= A Work of Art =

1956 short story by James Blish

"A Work of Art" is a science fiction short story by American writer James Blish. It was first published in the July 1956 issue of Science Fiction Stories with the title "Art Work". It has often been anthologized, appearing in The Worlds of Science Fiction, The Stars Around Us and The Golden Age of Science Fiction, among others.

==Plot==

In the year 2161, a new medical specialty has been developed, known as "Mind Sculpting." Human personalities from history are re-created and placed into voluntarily donated physical bodies. Two mind sculptors, Drs. Kris and Seirds, re-create the mind of Richard Strauss and place it in a body. After animation, the "new" Dr Strauss is encouraged to re-commence his life as a composer of music, which he does.

After some difficulty adjusting to the current techniques and theories of musical composition, which are based largely on random choices on a composition machine, Strauss searches for subjects to inspire him and composes several songs. He then comes across a play by Christopher Fry, Venus Observed, which he realises is an ideal subject for his music.

Working to a tight deadline, he completes the opera and conducts its premiere. But during the performance, he begins to suspect that something isn't quite right, and finally realises that he's used all the same musical language many times before and that he has nothing left to say musically.

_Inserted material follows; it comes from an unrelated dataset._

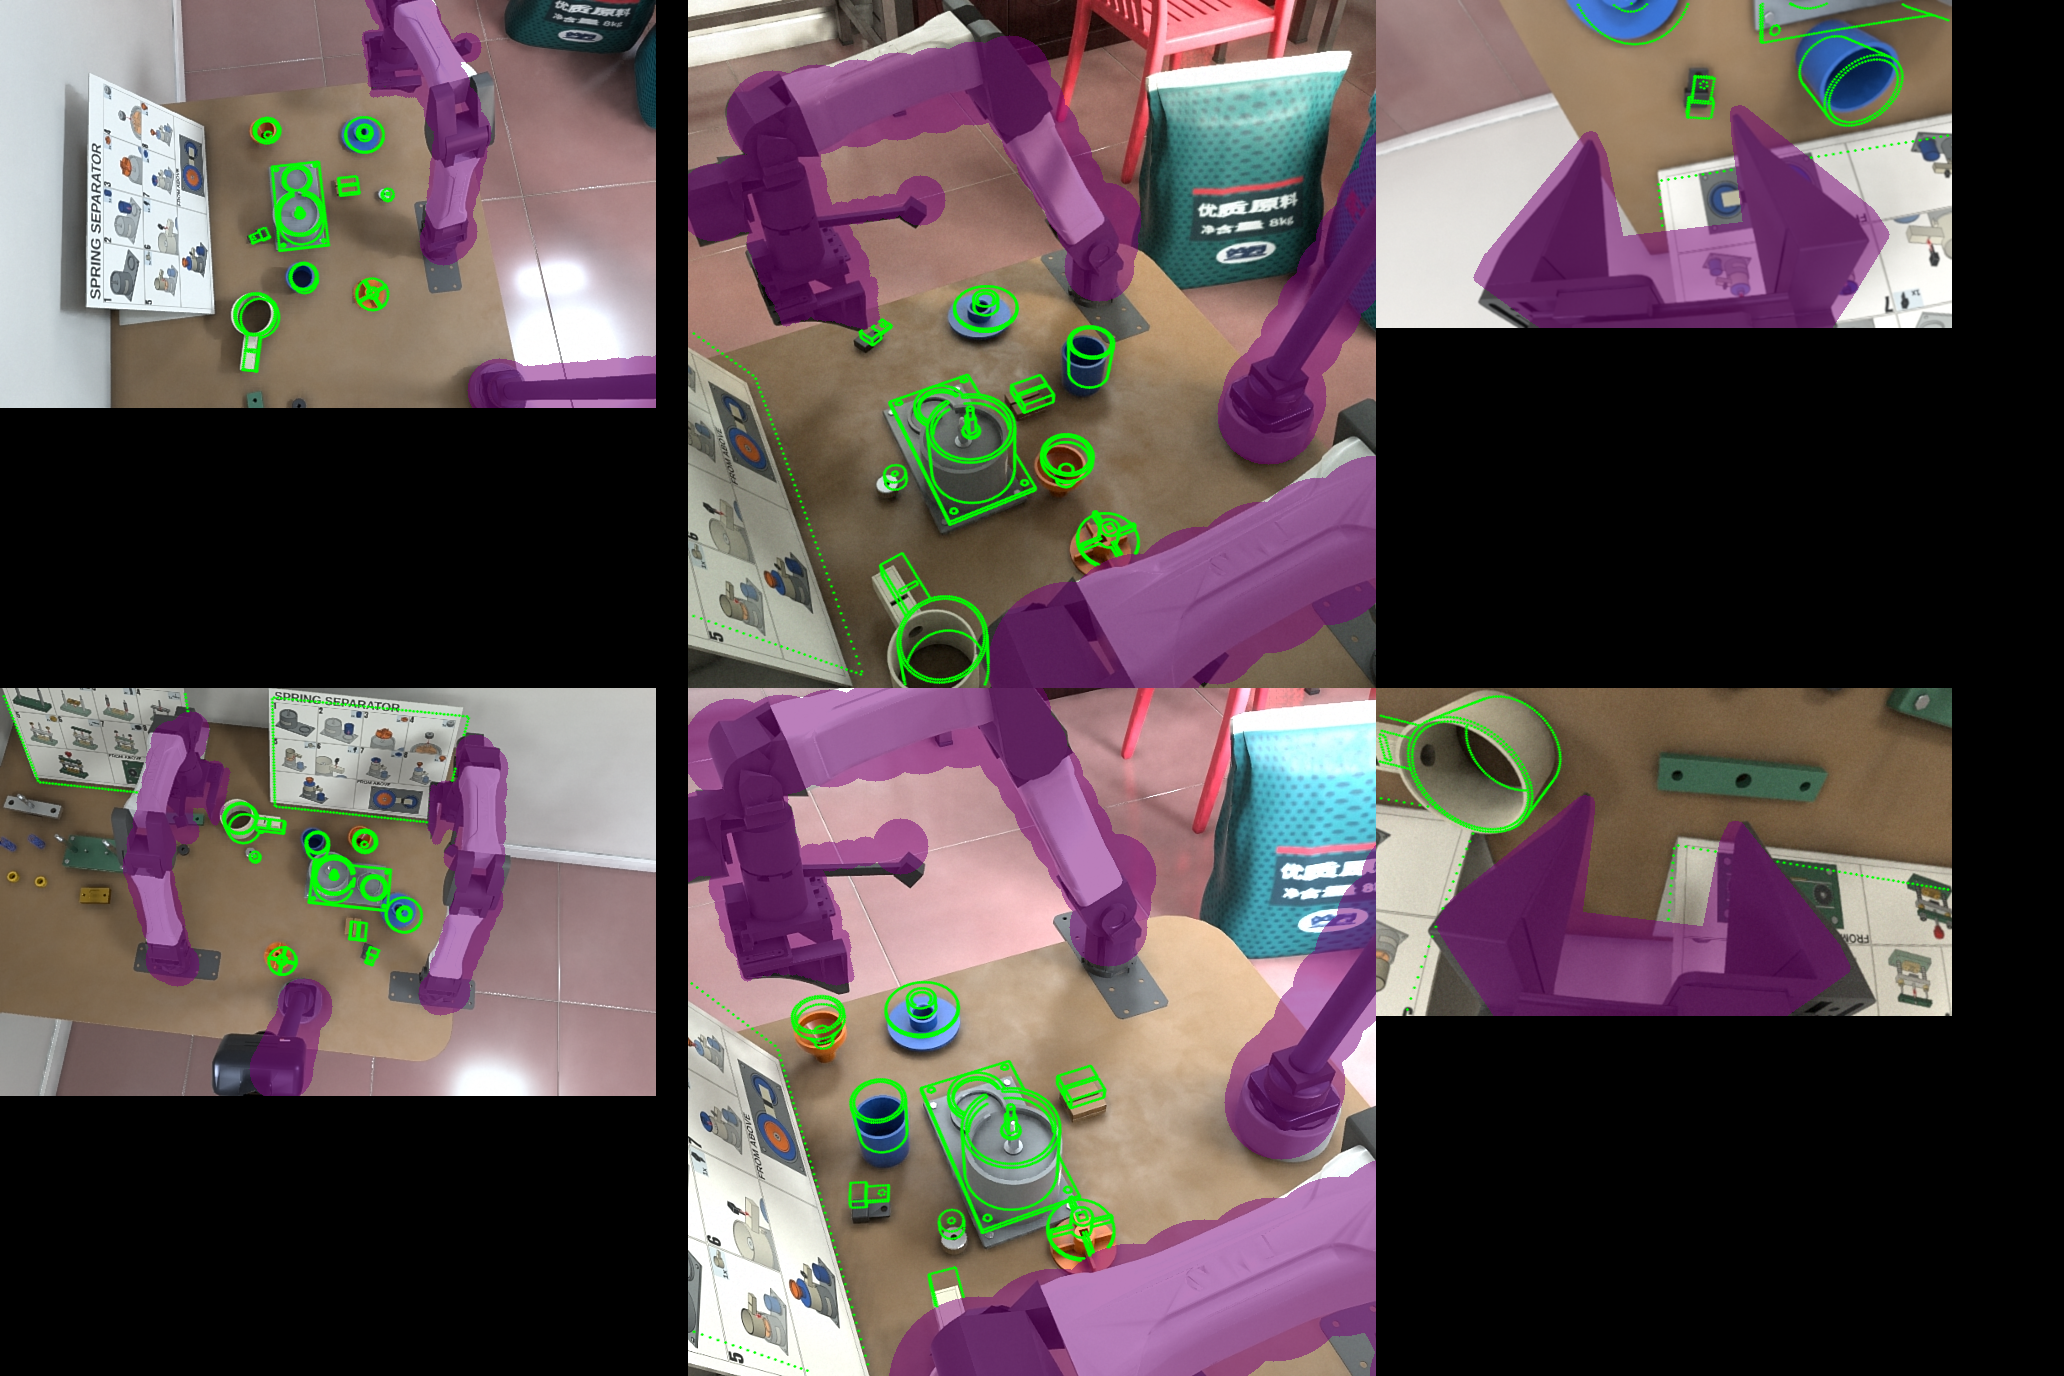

The applause, when it comes, is not for him, but for the mind sculptors, and Strauss realises that it was all an experiment. Before the sculptors pronounce the formulation that will destroy the re-created mind and restore the mind of the donor – a man completely devoid of musical ability – he feels the satisfaction that the sculptors will never know that the music lacked any spark of genius: "the 'Strauss' [they] had created was as empty of genius as a hollow gourd." His final regret is that he will not now be able to set to music Personae, a poem by Ezra Pound appropriate to the occasion that he had just discovered.

==Commentary==
In The Worlds of Science Fiction, James Blish writes:

Ostensibly this is a story about the future of serious music, but actually it proposes no novelties in that field. Its real subject is the creative process itself ... The story adopts a radical scientific assumption in order to make a philosophical and emotional point that could have been made in no other way.